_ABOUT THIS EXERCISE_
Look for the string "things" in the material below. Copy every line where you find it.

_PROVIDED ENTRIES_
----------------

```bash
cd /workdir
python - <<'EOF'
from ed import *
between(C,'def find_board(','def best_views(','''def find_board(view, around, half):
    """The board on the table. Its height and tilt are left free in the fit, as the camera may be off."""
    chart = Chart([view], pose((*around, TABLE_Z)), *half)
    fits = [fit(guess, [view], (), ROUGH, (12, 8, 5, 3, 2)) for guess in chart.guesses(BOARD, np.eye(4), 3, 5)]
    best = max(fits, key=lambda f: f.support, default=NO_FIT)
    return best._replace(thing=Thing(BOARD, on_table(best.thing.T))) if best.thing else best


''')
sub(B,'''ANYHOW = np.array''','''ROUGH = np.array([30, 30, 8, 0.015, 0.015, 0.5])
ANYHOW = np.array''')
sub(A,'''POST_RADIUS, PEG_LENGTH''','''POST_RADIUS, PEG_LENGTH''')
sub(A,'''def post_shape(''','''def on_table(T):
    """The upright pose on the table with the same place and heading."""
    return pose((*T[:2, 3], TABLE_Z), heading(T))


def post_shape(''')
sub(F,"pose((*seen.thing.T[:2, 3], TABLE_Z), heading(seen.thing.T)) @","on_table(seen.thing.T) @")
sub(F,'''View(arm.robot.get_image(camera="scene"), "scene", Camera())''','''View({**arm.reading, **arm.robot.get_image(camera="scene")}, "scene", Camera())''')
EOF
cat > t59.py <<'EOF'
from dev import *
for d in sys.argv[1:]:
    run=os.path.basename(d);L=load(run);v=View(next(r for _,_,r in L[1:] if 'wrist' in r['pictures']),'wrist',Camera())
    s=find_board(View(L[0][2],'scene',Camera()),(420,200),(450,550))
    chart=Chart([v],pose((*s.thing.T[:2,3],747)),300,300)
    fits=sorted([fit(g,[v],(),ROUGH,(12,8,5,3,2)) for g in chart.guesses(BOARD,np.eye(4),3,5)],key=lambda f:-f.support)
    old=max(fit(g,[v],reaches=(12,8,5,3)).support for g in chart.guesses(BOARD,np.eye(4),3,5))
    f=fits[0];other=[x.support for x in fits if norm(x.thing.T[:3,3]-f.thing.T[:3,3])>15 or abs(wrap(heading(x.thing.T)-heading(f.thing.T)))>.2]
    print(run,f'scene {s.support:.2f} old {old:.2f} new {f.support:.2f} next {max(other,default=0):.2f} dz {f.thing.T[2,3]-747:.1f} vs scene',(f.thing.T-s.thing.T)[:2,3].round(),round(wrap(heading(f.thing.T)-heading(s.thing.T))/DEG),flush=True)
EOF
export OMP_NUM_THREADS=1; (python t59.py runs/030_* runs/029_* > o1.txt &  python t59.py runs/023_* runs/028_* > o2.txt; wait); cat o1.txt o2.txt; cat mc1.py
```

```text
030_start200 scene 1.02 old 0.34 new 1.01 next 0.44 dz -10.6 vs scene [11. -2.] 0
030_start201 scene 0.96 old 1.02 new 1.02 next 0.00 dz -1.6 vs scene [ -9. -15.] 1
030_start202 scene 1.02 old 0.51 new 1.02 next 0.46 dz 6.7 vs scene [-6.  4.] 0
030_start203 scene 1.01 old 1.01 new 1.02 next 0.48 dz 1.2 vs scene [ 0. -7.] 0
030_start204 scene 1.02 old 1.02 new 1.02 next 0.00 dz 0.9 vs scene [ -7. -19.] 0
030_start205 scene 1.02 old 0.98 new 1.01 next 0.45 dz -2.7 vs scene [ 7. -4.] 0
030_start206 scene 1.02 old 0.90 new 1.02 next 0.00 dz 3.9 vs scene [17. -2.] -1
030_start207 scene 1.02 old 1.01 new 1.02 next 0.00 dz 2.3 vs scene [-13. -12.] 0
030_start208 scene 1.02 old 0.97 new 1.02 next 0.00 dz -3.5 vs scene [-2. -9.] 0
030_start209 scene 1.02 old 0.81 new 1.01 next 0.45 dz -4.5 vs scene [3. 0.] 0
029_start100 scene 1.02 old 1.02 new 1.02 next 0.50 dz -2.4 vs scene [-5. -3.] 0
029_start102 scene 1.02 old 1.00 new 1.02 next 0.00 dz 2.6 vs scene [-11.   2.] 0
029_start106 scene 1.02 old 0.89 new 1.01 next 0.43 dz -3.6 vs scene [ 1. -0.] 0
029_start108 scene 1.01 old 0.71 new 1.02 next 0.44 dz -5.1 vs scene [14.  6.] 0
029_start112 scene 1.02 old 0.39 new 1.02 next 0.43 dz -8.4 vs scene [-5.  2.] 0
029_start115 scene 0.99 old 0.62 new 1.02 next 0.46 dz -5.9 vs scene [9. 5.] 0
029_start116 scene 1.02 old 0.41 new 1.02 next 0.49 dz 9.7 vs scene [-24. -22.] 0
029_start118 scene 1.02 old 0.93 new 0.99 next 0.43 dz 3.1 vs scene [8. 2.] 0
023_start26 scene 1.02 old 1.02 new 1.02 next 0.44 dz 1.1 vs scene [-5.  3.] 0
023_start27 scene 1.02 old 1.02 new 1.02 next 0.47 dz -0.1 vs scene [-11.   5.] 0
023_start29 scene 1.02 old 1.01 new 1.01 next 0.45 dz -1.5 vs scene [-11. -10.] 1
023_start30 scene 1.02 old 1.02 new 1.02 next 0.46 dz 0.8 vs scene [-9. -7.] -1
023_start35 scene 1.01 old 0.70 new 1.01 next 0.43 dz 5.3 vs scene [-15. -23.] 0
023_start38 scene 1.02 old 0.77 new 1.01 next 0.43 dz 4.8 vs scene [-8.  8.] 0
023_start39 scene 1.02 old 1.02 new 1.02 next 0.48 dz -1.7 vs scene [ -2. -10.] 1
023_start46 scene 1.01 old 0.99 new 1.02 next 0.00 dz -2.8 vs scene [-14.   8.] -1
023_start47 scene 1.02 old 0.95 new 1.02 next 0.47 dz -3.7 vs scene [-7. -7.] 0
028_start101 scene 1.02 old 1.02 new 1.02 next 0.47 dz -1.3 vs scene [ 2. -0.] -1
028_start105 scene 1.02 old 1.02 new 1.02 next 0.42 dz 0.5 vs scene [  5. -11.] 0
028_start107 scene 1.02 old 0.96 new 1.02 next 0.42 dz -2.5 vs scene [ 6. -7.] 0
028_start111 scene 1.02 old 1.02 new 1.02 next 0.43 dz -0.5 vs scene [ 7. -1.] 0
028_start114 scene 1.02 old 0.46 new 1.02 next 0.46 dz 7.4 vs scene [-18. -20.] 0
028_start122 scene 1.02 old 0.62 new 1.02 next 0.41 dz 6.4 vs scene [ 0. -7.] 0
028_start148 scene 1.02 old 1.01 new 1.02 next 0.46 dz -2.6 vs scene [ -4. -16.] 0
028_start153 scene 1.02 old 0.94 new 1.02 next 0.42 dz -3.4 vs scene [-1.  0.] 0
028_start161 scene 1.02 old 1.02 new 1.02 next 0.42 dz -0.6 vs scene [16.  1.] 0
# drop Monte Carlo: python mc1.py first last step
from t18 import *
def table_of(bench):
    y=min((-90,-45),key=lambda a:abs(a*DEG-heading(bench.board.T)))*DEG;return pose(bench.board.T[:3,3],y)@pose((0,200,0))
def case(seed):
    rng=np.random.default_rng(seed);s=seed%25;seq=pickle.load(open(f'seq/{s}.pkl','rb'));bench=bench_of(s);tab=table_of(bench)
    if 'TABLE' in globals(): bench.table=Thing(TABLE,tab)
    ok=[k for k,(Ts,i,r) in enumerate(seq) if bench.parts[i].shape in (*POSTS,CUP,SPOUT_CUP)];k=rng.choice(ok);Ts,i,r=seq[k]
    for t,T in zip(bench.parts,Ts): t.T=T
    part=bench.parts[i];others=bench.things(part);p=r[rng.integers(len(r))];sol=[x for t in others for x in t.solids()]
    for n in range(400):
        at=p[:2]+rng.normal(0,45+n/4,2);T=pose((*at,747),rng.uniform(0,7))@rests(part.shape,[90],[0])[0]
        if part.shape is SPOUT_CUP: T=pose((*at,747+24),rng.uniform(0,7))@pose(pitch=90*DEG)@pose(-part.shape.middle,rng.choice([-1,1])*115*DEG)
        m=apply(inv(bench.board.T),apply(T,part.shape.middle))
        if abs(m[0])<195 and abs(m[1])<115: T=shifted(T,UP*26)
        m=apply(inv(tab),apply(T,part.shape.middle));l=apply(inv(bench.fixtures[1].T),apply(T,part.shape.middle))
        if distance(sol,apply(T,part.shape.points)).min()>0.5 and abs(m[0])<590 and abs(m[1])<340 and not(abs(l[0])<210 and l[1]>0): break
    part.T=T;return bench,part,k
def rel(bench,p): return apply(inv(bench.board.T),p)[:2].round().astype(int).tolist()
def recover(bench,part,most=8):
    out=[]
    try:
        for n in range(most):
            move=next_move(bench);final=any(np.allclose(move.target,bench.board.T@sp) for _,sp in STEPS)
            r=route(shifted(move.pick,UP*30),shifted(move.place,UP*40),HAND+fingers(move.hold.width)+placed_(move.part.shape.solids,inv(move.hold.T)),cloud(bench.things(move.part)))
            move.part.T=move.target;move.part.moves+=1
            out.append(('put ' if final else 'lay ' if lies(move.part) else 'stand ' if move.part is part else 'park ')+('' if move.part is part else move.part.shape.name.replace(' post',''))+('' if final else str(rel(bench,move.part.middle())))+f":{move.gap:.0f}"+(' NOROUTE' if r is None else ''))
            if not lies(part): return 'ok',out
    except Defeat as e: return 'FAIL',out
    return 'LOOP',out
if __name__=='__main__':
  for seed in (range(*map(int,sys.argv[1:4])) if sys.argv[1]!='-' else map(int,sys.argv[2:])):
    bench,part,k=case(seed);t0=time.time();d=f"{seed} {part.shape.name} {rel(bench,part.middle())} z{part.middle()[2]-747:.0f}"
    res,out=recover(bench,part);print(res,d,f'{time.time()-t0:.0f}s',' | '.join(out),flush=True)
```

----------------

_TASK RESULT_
    part=bench.parts[i];others=bench.things(part);p=r[rng.integers(len(r))];sol=[x for t in others for x in t.solids()]
            r=route(shifted(move.pick,UP*30),shifted(move.place,UP*40),HAND+fingers(move.hold.width)+placed_(move.part.shape.solids,inv(move.hold.T)),cloud(bench.things(move.part)))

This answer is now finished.